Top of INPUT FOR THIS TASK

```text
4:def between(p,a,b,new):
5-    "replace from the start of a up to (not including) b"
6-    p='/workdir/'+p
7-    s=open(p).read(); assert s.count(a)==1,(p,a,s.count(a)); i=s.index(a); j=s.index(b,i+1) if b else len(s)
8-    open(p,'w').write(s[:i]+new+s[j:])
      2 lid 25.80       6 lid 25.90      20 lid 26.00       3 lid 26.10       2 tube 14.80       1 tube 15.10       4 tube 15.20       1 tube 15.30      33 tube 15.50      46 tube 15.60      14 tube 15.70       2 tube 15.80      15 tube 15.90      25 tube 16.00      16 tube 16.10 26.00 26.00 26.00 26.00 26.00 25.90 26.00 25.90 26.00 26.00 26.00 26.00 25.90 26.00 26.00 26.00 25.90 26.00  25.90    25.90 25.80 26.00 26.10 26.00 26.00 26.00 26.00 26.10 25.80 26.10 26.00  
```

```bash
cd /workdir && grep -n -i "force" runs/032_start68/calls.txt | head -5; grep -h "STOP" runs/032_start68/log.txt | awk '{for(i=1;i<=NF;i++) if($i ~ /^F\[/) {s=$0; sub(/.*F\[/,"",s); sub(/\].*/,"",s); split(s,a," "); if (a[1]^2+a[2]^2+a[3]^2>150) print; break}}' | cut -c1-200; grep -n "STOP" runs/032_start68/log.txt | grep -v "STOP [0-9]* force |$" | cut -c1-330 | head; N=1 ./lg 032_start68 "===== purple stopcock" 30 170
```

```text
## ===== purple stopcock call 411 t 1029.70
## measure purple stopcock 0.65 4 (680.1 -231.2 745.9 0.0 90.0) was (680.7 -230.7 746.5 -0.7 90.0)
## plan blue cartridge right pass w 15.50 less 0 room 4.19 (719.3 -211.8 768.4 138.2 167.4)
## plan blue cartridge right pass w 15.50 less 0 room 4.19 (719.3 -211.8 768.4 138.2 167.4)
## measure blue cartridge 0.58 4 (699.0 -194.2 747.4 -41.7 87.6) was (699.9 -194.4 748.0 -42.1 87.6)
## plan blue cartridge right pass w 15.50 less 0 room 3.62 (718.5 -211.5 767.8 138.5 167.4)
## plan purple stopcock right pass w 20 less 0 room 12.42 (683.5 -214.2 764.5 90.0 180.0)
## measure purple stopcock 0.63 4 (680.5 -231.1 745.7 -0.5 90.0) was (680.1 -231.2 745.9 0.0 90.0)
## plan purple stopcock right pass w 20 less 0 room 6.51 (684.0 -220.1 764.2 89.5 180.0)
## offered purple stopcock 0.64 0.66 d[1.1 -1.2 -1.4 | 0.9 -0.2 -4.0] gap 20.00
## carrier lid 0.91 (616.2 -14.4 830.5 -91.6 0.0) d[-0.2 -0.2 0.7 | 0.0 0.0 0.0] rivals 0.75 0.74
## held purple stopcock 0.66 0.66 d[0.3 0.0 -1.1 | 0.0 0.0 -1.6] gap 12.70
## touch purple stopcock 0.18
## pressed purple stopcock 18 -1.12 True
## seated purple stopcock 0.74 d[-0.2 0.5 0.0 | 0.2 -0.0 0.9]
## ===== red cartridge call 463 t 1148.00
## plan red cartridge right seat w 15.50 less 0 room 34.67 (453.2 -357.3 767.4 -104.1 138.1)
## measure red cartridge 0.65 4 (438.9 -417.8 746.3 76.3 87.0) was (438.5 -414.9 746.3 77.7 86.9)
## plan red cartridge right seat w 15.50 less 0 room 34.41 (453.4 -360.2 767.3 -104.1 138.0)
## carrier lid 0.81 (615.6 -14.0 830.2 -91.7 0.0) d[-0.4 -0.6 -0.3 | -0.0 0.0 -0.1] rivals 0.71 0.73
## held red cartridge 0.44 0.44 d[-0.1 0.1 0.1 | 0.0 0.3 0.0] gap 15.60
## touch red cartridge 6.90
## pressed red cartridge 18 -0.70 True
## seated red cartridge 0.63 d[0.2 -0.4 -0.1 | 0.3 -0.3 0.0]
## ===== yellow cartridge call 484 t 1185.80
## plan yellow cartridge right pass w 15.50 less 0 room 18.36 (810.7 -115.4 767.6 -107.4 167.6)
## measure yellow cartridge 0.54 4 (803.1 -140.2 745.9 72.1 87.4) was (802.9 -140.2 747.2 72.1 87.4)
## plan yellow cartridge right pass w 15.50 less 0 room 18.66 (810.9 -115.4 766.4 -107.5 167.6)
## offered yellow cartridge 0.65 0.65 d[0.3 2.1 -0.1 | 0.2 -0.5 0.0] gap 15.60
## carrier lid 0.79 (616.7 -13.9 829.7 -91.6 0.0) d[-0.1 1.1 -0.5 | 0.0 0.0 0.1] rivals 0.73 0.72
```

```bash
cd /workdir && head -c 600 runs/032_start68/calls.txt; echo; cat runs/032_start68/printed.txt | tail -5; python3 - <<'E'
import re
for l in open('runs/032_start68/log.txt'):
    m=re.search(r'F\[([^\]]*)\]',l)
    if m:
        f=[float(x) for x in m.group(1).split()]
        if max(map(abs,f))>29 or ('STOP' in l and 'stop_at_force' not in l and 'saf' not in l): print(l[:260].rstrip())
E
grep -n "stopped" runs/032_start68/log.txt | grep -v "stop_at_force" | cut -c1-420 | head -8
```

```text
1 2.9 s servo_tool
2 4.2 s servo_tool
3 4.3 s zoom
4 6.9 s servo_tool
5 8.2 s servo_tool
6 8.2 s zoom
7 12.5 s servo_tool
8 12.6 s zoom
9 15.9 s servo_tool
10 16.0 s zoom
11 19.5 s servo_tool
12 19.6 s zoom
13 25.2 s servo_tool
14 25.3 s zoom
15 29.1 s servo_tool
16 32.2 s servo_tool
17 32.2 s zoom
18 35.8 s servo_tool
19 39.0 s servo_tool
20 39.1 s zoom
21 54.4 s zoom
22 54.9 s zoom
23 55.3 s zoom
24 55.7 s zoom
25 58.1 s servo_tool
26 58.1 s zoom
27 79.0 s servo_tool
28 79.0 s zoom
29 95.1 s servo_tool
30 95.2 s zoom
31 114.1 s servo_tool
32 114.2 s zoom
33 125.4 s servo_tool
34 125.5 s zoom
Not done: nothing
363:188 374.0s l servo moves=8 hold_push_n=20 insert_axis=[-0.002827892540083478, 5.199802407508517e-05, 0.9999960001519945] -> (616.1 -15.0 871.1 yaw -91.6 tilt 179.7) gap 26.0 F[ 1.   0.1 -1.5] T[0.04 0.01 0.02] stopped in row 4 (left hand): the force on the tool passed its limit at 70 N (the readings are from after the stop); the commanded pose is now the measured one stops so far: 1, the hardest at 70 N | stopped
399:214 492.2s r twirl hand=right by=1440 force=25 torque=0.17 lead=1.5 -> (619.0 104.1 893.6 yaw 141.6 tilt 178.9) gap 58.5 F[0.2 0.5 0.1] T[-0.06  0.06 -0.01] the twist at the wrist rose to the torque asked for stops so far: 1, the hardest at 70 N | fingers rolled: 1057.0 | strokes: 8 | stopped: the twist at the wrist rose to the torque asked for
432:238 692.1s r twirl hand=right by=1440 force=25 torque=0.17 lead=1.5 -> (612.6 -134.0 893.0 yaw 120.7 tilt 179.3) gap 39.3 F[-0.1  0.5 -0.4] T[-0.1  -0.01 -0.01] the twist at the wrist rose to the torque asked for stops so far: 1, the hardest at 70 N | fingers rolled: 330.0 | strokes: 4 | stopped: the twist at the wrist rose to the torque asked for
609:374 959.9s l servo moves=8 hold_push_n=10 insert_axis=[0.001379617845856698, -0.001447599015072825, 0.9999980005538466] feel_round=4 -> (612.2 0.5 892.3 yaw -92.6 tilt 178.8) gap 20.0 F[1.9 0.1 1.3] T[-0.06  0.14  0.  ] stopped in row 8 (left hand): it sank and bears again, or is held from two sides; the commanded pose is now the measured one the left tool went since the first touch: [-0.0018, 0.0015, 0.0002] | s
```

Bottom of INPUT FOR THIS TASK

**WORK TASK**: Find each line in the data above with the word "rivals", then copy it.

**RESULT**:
## carrier lid 0.91 (616.2 -14.4 830.5 -91.6 0.0) d[-0.2 -0.2 0.7 | 0.0 0.0 0.0] rivals 0.75 0.74
## carrier lid 0.81 (615.6 -14.0 830.2 -91.7 0.0) d[-0.4 -0.6 -0.3 | -0.0 0.0 -0.1] rivals 0.71 0.73
## carrier lid 0.79 (616.7 -13.9 829.7 -91.6 0.0) d[-0.1 1.1 -0.5 | 0.0 0.0 0.1] rivals 0.73 0.72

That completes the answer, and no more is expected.